Cette année, tu as livré les piques et hallebardes aux Cent-Suisses
Oui. La commission des costumes a également passé la commande des épées et des rapières. Une entreprise spécialisée en confection d’armes anciennes, en Tchéquie, m’a fourni plusieurs modèles. Mme Pugin et la commission des costumes ont ainsi pu faire leur choix. J’ai aussi fabriqué les épées à deux mains qui sont véritablement impressionnantes et apporté les modifications nécessaires pour personnaliser ces armes. La sellerie a été sous-traitée ici à Chexbres.
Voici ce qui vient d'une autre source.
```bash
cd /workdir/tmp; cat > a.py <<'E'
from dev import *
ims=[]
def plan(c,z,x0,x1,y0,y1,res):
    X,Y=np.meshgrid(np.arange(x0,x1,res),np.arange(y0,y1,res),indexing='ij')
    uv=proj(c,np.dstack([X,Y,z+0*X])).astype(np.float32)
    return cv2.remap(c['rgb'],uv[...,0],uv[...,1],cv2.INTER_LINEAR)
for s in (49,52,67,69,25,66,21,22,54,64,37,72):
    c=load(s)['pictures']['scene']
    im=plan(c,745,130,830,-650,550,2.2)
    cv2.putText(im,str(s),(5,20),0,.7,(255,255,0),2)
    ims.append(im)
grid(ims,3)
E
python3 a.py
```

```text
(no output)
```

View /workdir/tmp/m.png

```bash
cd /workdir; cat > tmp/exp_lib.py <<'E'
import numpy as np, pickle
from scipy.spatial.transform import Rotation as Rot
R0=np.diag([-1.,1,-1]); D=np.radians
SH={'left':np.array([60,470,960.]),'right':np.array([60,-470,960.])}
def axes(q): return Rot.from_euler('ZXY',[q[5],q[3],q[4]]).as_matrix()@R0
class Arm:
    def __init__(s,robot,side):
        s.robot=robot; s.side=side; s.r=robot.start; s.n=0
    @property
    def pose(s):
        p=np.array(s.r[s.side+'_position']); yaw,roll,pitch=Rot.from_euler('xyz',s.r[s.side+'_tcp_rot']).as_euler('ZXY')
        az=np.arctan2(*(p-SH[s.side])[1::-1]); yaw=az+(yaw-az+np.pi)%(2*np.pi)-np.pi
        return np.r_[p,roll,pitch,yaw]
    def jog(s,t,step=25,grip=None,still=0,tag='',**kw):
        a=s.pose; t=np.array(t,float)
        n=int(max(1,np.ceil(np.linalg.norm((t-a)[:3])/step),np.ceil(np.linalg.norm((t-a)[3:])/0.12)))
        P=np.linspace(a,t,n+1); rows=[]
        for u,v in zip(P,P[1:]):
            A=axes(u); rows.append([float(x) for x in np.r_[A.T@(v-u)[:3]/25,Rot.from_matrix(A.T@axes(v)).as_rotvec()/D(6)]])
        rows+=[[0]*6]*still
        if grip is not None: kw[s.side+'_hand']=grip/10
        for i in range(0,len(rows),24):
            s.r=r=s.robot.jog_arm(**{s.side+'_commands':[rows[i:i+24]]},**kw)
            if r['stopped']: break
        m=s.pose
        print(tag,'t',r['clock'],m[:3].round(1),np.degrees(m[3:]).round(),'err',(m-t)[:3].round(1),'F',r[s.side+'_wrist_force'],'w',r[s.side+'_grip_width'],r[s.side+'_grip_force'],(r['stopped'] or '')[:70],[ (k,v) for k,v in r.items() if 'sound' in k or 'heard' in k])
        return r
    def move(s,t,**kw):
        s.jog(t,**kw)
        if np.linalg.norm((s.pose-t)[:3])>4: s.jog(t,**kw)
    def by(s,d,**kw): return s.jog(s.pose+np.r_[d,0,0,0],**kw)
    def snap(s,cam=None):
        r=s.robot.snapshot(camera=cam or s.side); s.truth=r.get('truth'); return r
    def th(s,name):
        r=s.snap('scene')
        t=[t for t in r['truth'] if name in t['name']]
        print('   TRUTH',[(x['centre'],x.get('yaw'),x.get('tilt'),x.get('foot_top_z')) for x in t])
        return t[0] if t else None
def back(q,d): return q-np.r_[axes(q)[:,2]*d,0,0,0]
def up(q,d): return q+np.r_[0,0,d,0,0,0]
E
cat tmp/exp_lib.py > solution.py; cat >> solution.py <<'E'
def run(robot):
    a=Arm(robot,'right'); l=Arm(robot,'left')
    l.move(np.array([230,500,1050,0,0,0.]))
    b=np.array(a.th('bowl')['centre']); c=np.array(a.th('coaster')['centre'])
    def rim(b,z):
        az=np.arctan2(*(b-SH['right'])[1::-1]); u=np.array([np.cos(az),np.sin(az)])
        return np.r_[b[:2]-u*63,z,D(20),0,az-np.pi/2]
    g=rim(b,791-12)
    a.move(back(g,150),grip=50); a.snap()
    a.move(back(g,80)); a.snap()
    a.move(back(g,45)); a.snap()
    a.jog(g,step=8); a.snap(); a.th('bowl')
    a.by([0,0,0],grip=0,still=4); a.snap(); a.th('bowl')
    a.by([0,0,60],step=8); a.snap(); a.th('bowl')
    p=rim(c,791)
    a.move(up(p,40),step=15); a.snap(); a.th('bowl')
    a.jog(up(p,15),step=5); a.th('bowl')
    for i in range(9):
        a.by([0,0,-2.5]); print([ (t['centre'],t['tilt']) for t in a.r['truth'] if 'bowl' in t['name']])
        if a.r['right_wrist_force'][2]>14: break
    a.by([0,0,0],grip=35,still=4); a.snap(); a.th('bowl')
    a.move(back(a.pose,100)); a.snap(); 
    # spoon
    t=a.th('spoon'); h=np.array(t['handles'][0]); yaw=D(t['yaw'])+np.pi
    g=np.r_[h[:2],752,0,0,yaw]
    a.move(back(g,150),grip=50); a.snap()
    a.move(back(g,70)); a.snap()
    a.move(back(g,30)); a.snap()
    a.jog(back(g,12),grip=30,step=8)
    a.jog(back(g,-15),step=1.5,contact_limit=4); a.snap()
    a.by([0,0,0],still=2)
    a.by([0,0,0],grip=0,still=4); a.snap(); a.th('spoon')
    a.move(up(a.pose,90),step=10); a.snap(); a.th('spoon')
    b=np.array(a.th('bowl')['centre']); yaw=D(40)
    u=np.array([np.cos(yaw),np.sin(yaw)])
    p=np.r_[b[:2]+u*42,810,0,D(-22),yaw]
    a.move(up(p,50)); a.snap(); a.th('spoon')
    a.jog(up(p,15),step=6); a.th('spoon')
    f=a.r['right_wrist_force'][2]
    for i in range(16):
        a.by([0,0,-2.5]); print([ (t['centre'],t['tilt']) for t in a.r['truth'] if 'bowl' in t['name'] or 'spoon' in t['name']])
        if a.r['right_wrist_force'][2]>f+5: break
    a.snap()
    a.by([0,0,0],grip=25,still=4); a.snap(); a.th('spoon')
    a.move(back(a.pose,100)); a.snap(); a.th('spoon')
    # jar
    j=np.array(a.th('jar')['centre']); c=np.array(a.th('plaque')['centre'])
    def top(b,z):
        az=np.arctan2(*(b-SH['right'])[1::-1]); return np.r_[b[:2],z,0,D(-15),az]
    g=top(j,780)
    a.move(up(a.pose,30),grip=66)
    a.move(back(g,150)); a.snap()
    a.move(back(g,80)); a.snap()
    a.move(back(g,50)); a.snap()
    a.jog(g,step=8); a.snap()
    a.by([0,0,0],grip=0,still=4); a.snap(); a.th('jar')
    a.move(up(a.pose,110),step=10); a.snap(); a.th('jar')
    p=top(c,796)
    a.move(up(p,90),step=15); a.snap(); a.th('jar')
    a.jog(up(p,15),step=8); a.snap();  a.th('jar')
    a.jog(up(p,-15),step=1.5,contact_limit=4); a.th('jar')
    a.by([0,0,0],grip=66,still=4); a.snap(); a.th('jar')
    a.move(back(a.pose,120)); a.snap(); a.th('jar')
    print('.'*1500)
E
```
Il n’y a pas que des armes…
En effet. La Confrérie m’a fait l’honneur de me commander les couronnes des rois qui sont le symbole même du couronnement, et donc le mérite du travail du vigneron-tâcheron. La Confrérie m’a également honoré en passant commande de la crosse de l’abbé-président dessinée par Giovanna Buzzi. La créatrice des vêtements est venue à plusieurs reprises ici, dans ma ferronnerie. Nous avons étroitement collaboré et maintenons d’excellents contacts. Ces rencontres ont toutes été très intéressantes. Je me rappelle même, alors qu’elle travaillait à la confection des costumes entourée de figurants et d’assistants, qu’elle a tout cessé pour venir me saluer.
Aimerais-tu ajouter quelque chose?
Bertille a fait un travail remarquable. Elle a réalisé la finition des dessins et grandement contribué au succès des différentes réalisations. Elle se réjouit beaucoup de participer à cette prochaine Fête. Notre groupe de la Saint-Martin a déjà eu quelques répétitions. Nous sommes environ 500 et 150 me sont déjà connus. Ce sera une Fête magnifique.